Electrostatic potential through charge-integration

This project aims to measure the electrostatic potential of crystalline compounds using electron diffraction. The JUNGFRAU hybrid pixel detector is crucial, combining charge integration with low noise and a wide dynamic range. This allows precise 3D electron diffraction, unveiling hidden structural details. The project develops advanced data acquisition procedures, ensuring high-quality data independent of systematic errors. By combining charge integration with these procedures, the electrostatic potential of chemical compounds can be measured accurately. The electrostatic potential is a fundamental property providing insights into molecule interactions. This method significantly expands the range of analyzable compounds. Applying it to the zeolite catalyst ZSM5 and the anti-cancer drug KP1339 demonstrates its broad applicability. The goal is to develop targeted drugs and more efficient catalysts by understanding the atomic world through electrostatic potential measurements.

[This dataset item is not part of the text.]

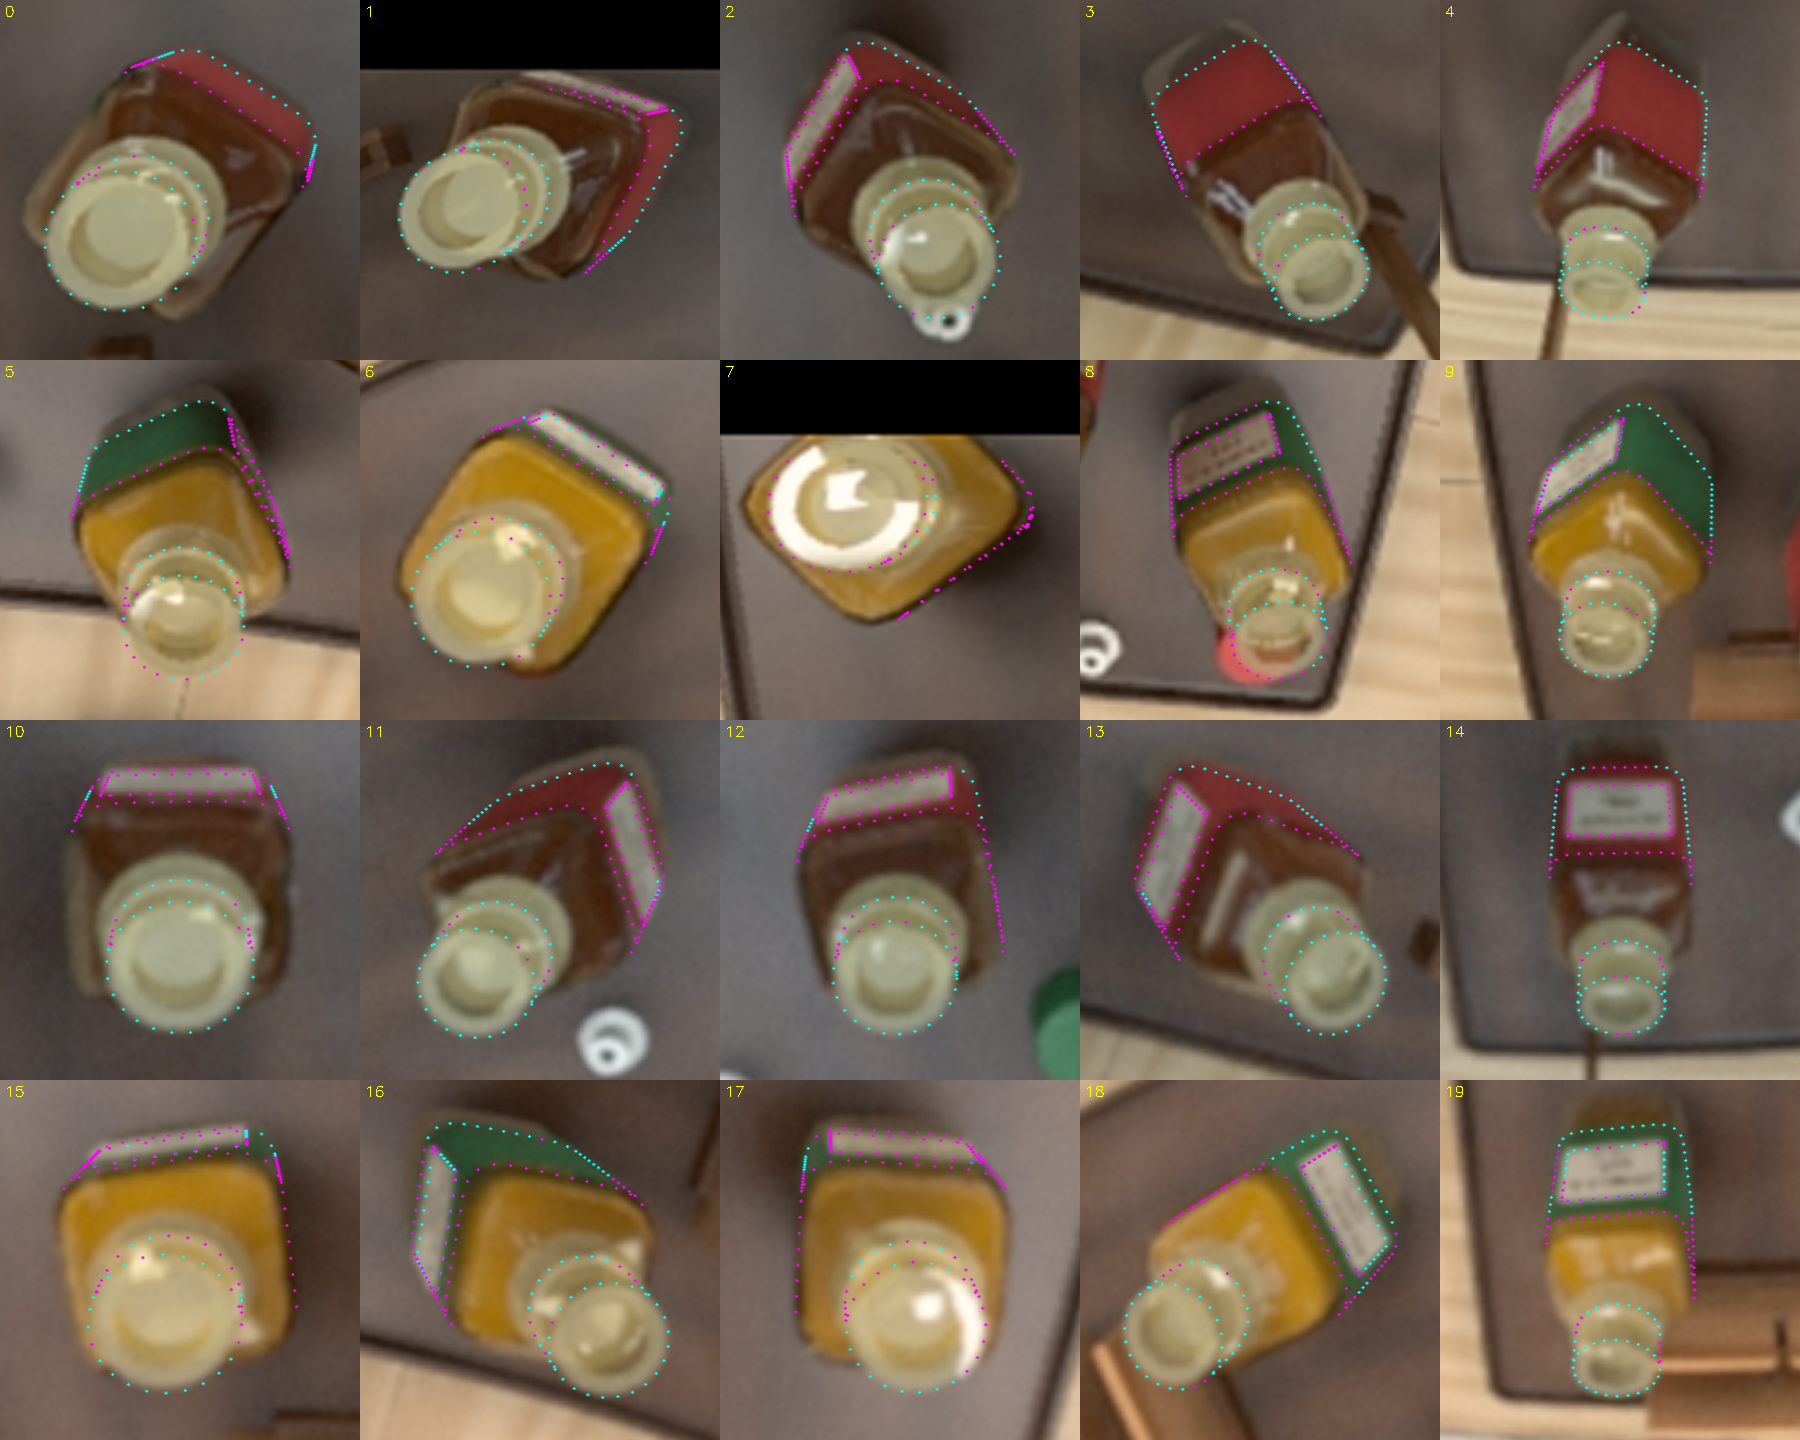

An electron diffractometer makes possible what no microscope can do: you can measure the arrangement of individual atoms within chemicals and materials. In contrast to an X-ray diffractometer, electrons not only "see" the position, but also the most important property with which molecules are in contact with their environment: their electrostatic potential. It's not hard to imagine that this measurement requires the highest level of precision. The JUNGFRAU detector, a development of the PSI detector group, delivers exactly this precision. This project has exhausted its capabilities and thus created an instrument that gives science completely new views into the world of the smallest. An important aspect of the project was the operability of the diffractometer, so that the new technology is available to as many research groups as possible. This was achieved through an application that combines intuition with the expert knowledge of crystallographers. This made it possible to study a wide range of very different substances and to determine both their structure and their electrostatic potential, for example from a drug, from tartar found in a wine glass, and from a catalyst that helps break down harmful greenhouse gases.